Team:UNSW Australia/InterLab



The interlab study was an experiment that was run by the iGEM measurement committee across many of the labs competing in the iGEM competition. The aim was to run one standardised experiment across all of the labs, alongside a set of calibrations in the hope of achieving equivalent results from all participating laboratories. After performing standardisations for optical density and fluorescence, Escherichia coli (E. coli) DH5α cells were transformed with GFP expression plasmids and their optical density and fluorescence recorded. A count of colony forming units of the transformed E. coli was also used as an alternative indication of cell density.


First, a 45% colloidal silica suspension was used to measure the optical density (OD) of a known substance, seeing as this suspension was sent out by iGEM, making it consistent across all participating laboratories. This first measurement allows future measurements to be corrected for the path length, a factor that varies in spectrophotometry if the volume per well changes.

The second calibration was completed using microspheres of silica. These beads are of a comparable size to the bacterial cells used later in the study, and refract light in a similar way. In creating a serial dilution of these beads, a standard curve was generated so that future absorbance values could be converted to an equivalent number of cells in solution.

The third and final calibration involved the measurement of a serial dilution of the chemical fluorescein.
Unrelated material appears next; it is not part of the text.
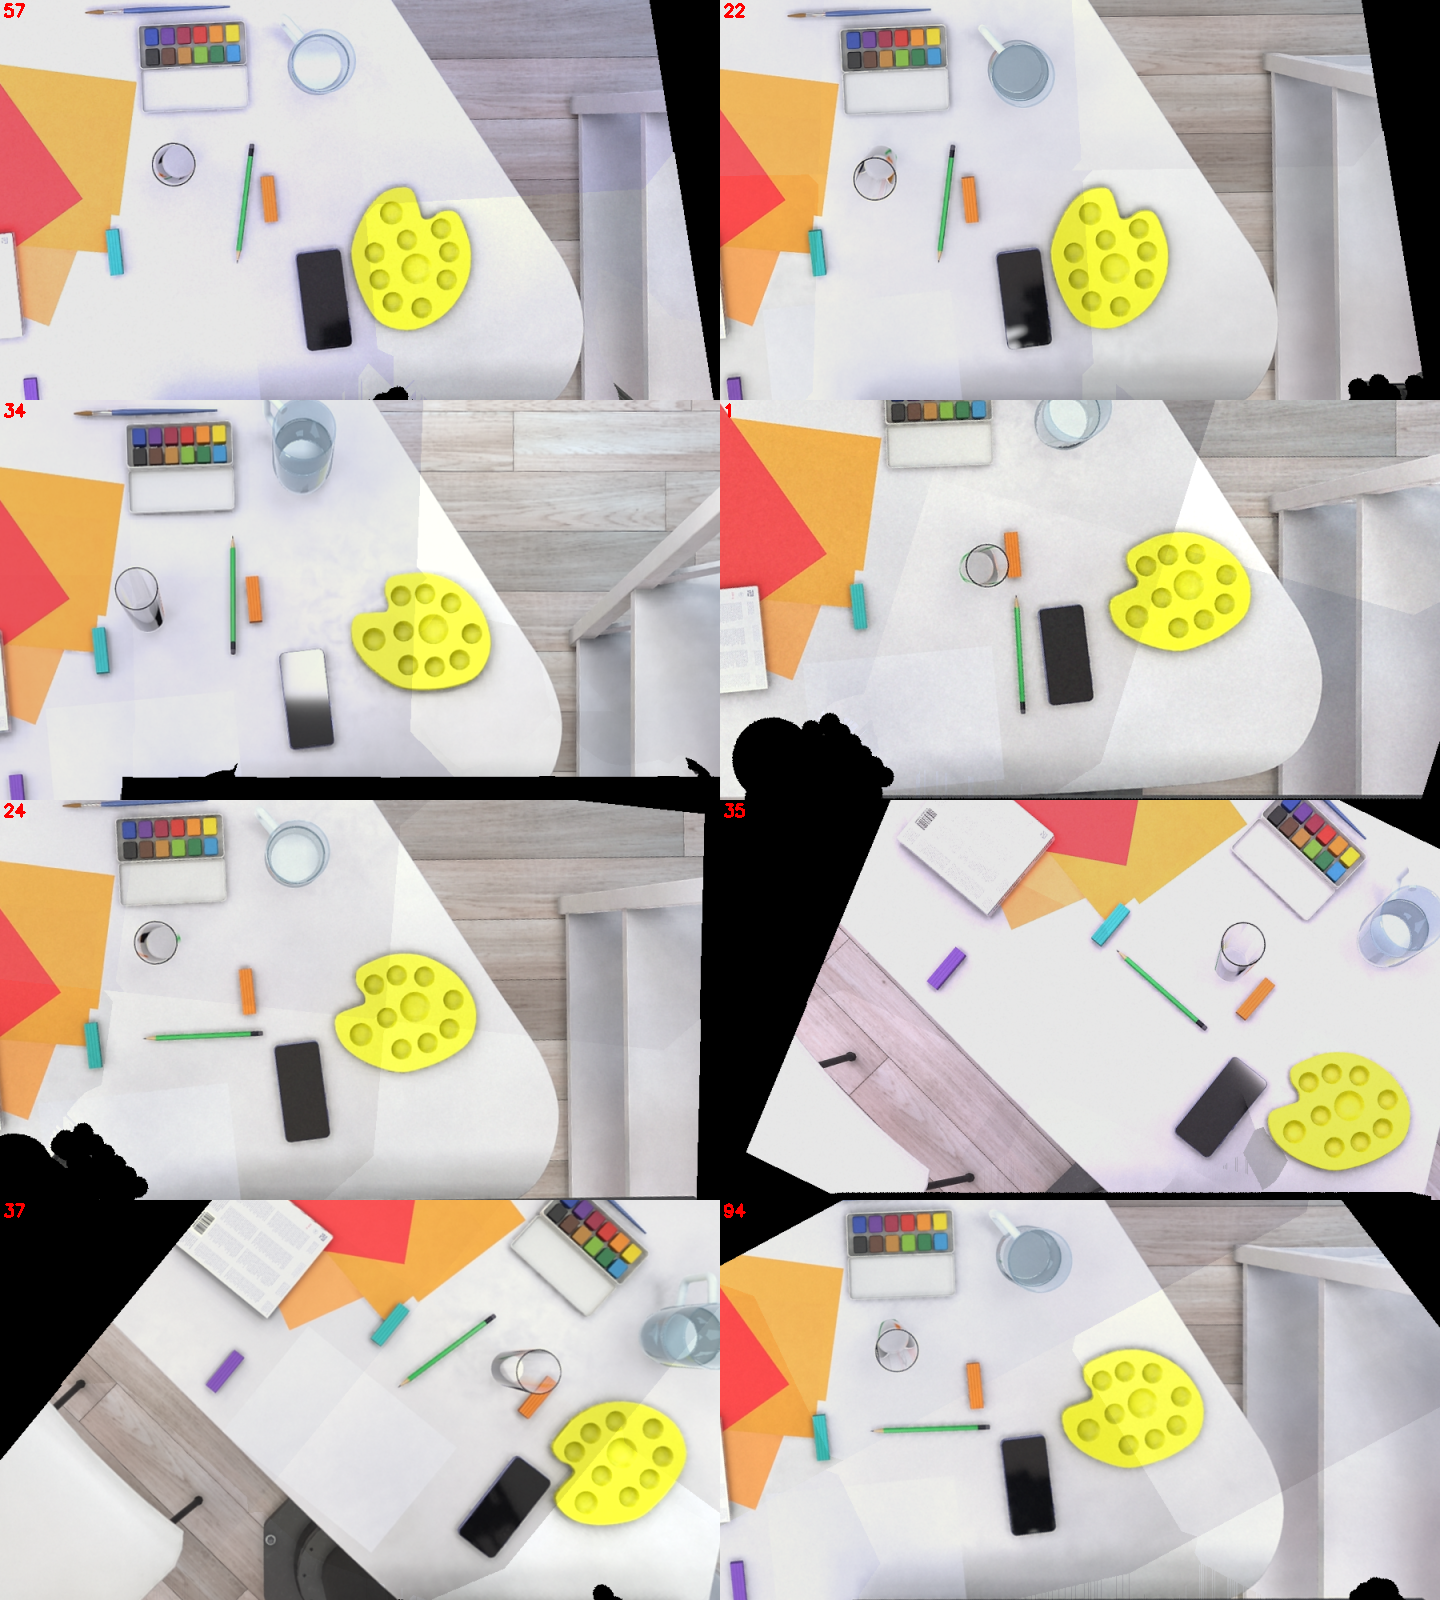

A second standard curve was generated, allowing for the conversion of fluorescence readings into a standardised value, given that the concentration of fluorescein is known.

Table 1: Fluorescence values output from serial dilution of fluorescein. 1 in 10 dilutions were made from 10 µM fluorescein on the left, through to phosphate-buffered saline (PBS) on the right.

Transformations, Fluorescence and Colony Counts

E. coli DH5α cells were transformed with a positive control, GFP producing plasmid, a negative control, as well as a series of GFP expression plasmids that vary in their levels of expression. Transformation was first attempted with our team's protocols on cells we had made competent however we were unsuccessful. Due to the low amount of DNA per well, the second attempt was made following the iGEM protocols and with commercial competent cells. This method yielded successfully transformed cells for all of the parts of the study.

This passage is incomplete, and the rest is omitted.